MRS. DOBBS LIVED 73 YEARS IN MARIETTA.
“Marietta, Georgia, May 9 – A notable and loved Marietta woman, Mrs. Mattie Prothro Dobbs, died Wednesday at the home of her daughter, Mrs. Martha Dobbs Smith, near Lynchburg, Virginia. Mrs. Dobbs had been visiting her daughter for about three weeks, having left here by motor with her son and daughter-in-law, Mr. and Mrs. E.P. Dobbs.
“Mrs. Dobbs was 93 years of age on May 2, and for 73 years had worshiped in the First Baptist Church here having gone there first as a bride, at the time she was married to the late Col. David J Dobbs in 1857. She was born in Aiken, South Carolina, in 1835 and remembered Sherman and his army passing through Marietta during the Civil War; she distinctly recalled a talk she had with the federal chieftain during his passage.
“Mrs. Dobbs leaves two daughters, Mrs. Lillian Dobbs Finn, of College Park, and Mrs. Martha Dobbs Smith, of Lynchburg; and three sons, E.P. Dobbs, Marietta, H. C. Dobbs, Miami, and M.D. Dobbs of Atlanta. [my great grandfather, J. M. Dobbs, predeceased his mother by six years.]
“Funeral services will be held in Marietta, either from the first Baptist Church or from Ellwood, her son’s home on McDonald Street. The time for the funeral has not been definitely set, pending arrival of the remains.”
I would sure like to know what Miss Mattie said to crazy uncle Billy when he brought his horde of Yankees to the doorstep of her home in Marietta in the summer of 1864. I am sure that she wanted to express to him her opinion on a variety of subjects. Being the Christian woman that we know she was, I am certain that she was restrained from fully expressed her emotions to the scruffy man from Ohio.
When Sherman began his march to the sea in November 1864, Marietta was no longer important to the Union forces. Upon abandoning the town, the Yankees burned down some County buildings and torched the buildings of the Georgia Military Institute. This was the school that had been founded by Miss Mattie’s father-in-law, my third great-grandfather, Col. David Dobbs.
After the fall of Atlanta, the family escaped from Marietta and took refuge in South Carolina. Miss Mattie’s father, Evan died that winter and his heirs were paid in near worthless Confederate dollars.
The ledger shows that on February 1, 1865 D.J. Dobbs and wife were paid $1542 in Confederate currency. That is the equivalent of $740 is 2021 dollars. Within only few weeks, those Confederate dollars would be totally worthless.
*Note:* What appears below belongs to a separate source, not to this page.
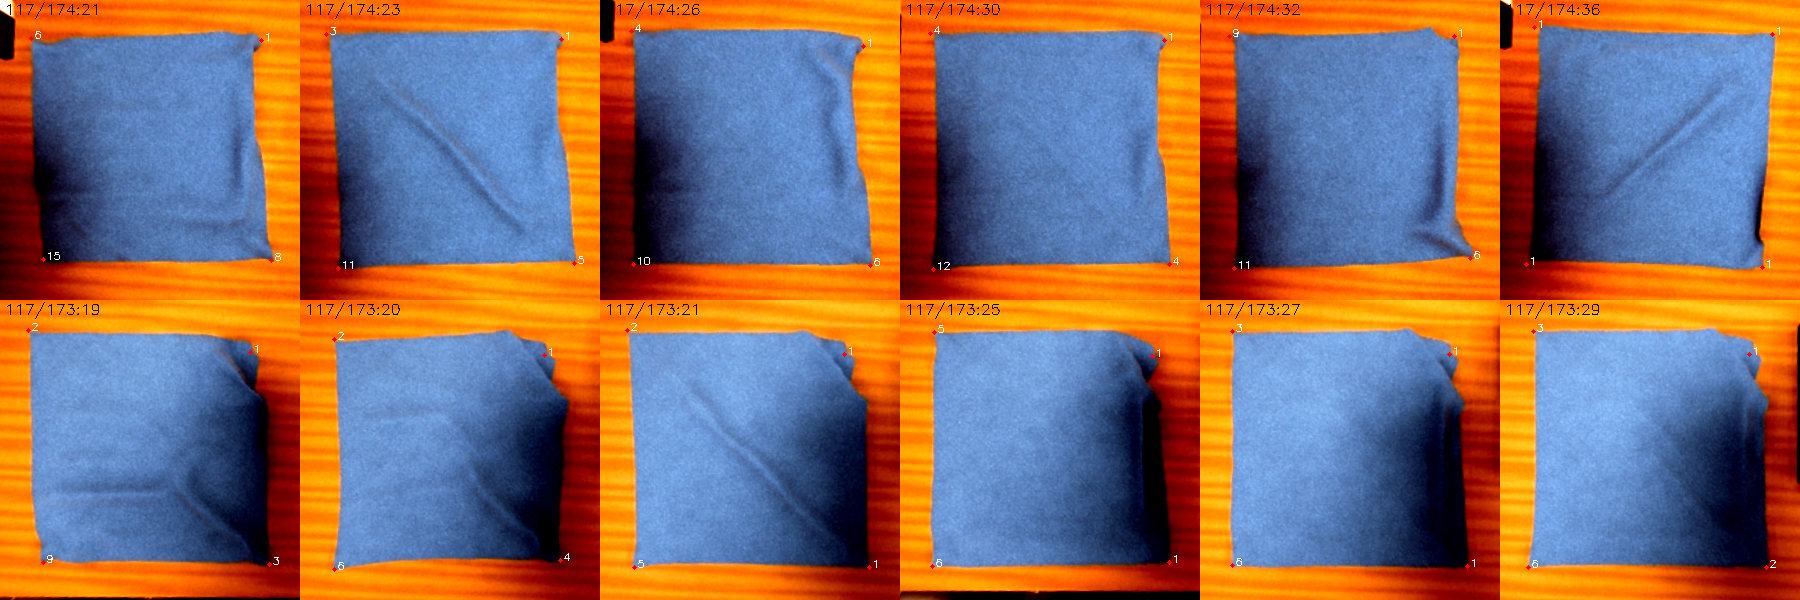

Given that the total amount that D.J. paid at the estate sale was $1555, it appears that he converted the nearly worthless cash into 35lbs of shoe leather, an old mule, a padlock, and some items for the home.
Miss Mattie’s previous life was now ‘gone with the wind.’
After my great-great-grandfather, D.J. Dobbs had been taken prisoner by the Yankees at Greenville, South Carolina in May of 1865, he was paroled a few days later in Georgia, and the family made their way back home to Marietta in the late spring of 1865. Miss Mattie’s husband died a young man. My great-great grandfather was only 42 years old when he passed in 1877.
Another subject that Miss Mattie might have wanted to discuss with the general would have been in regard to her beloved church. Some folks say that the First Baptist Church of Marietta was used as a hospital for both Confederate and for Federal soldiers. However, other folks told a different story of how the church building was used by the Union Army as a stable and that they shot wounded horses inside the building. Both stories were told for the purpose of explaining bloodstains on a wall in the church.